Neste momento, ainda não sei nada. Estou sentada numa cadeira de hospital. Não tenho dores físicas, apenas um aperto que não se deve a qualquer esforço extraordinário. Estou aqui sentada a pensar que hoje o meu pai faria anos e hoje ele está aqui, assim. Estou aqui a pensar em algo que transcende a minha fé. Numa ligação divina que assegura a proteção que peço. 
Até ao momento, ainda não sei nada. 

Sei tudo agora.

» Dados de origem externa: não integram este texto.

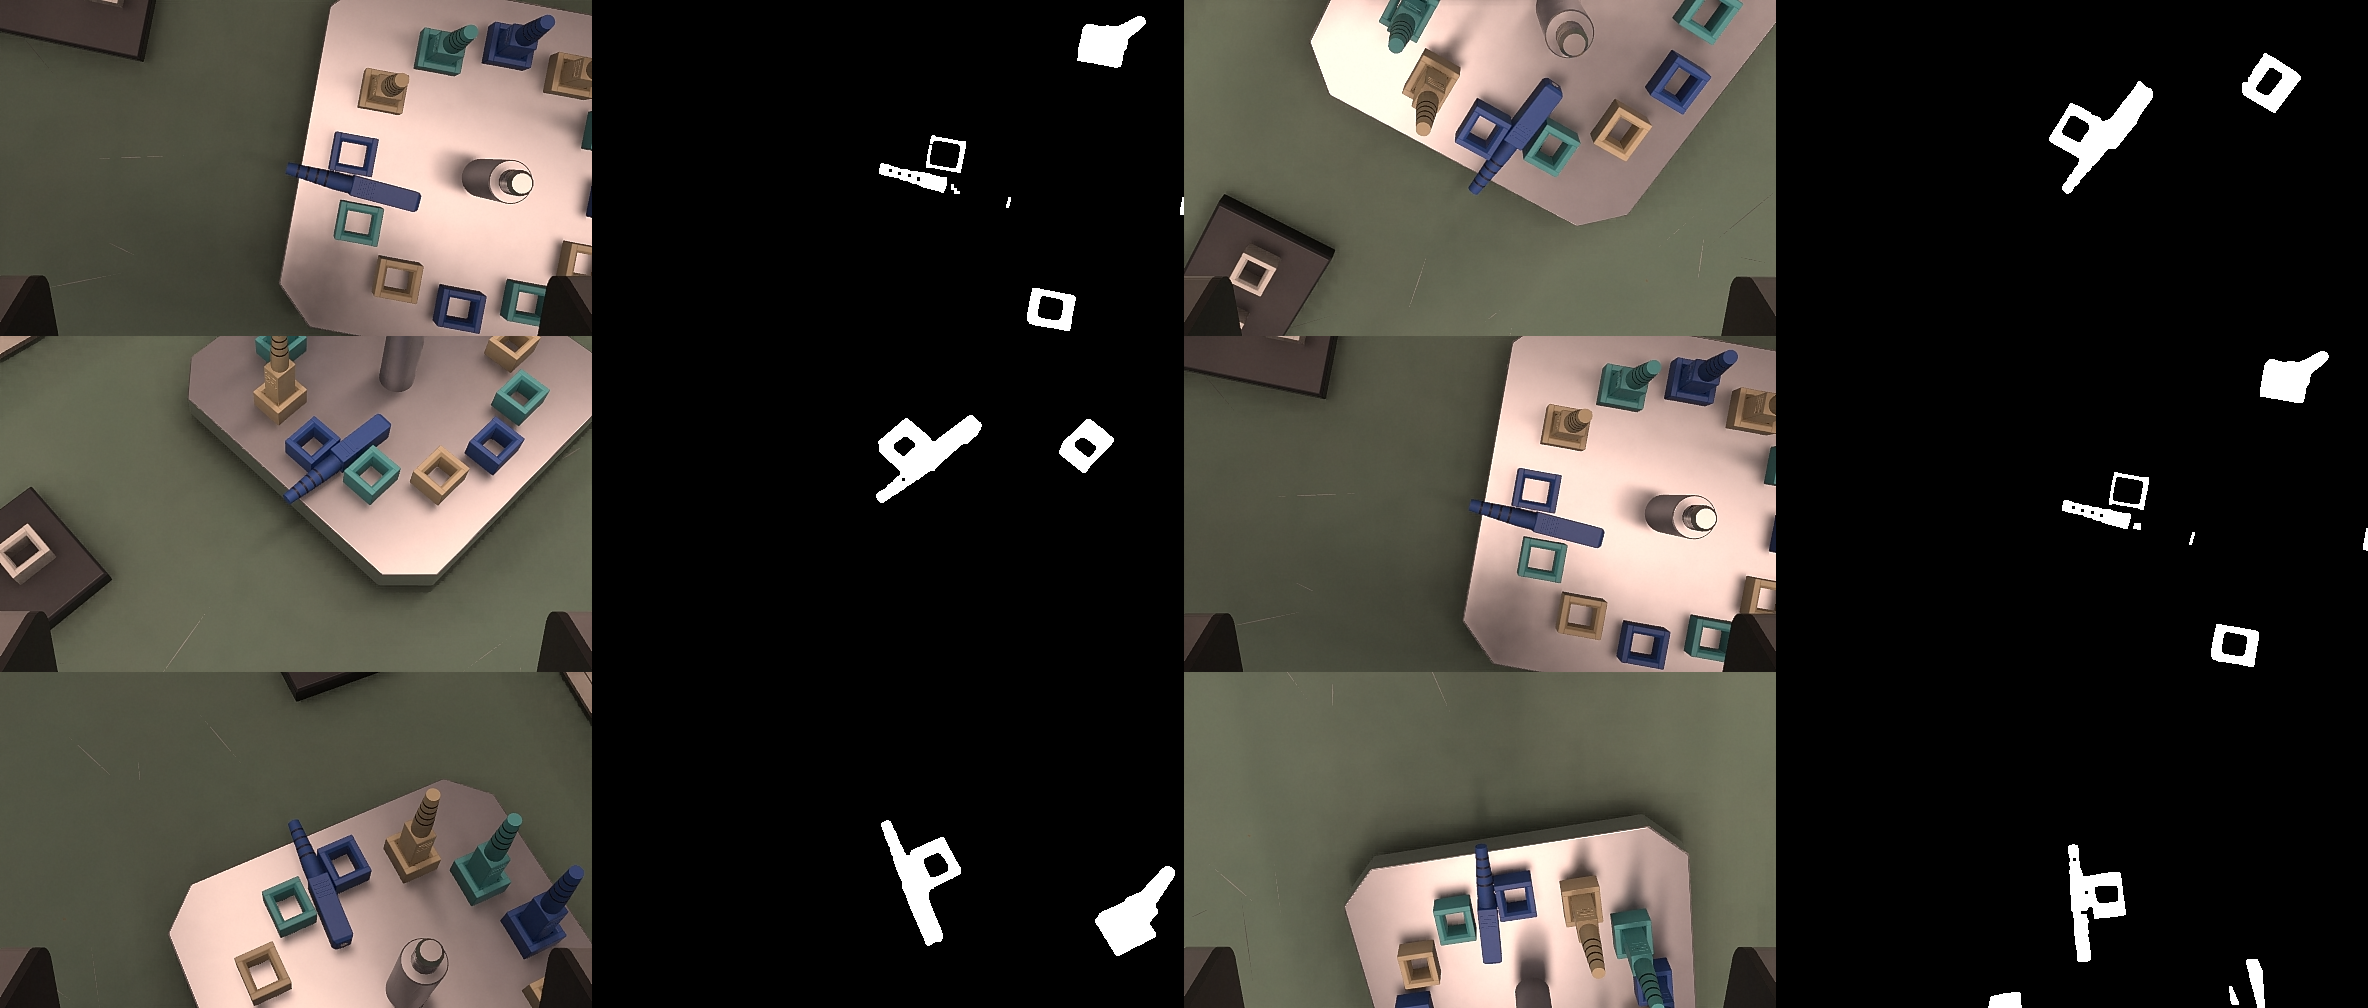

A vida tem muitos quilómetros, muitas quedas, muitas metas. As melhores coisas, quase sempre, obrigam-nos a sofrer, a ter medo, a duvidar.
Ele está bem. 



[obrigada a todos. mensagens, palavras, abraços, gritos no megafone, meias e dorsais fofinhos. obrigada. a sério]

5 comentários:

  1. Pra mim a corrida surgiu como um escape há pouco menos de 1 ano. Cortar ontem aquela meta foi muito mais do que "cortar a meta". Foi por um ano (muito muito) difícil foi por haver quem não acreditasse em mim. Ontem chorei. Nunca pensei chegar aqui. Compreendo bem o que sentiram! ;)
    Um beijinho
    (E ainda bem que ele está bem) ;)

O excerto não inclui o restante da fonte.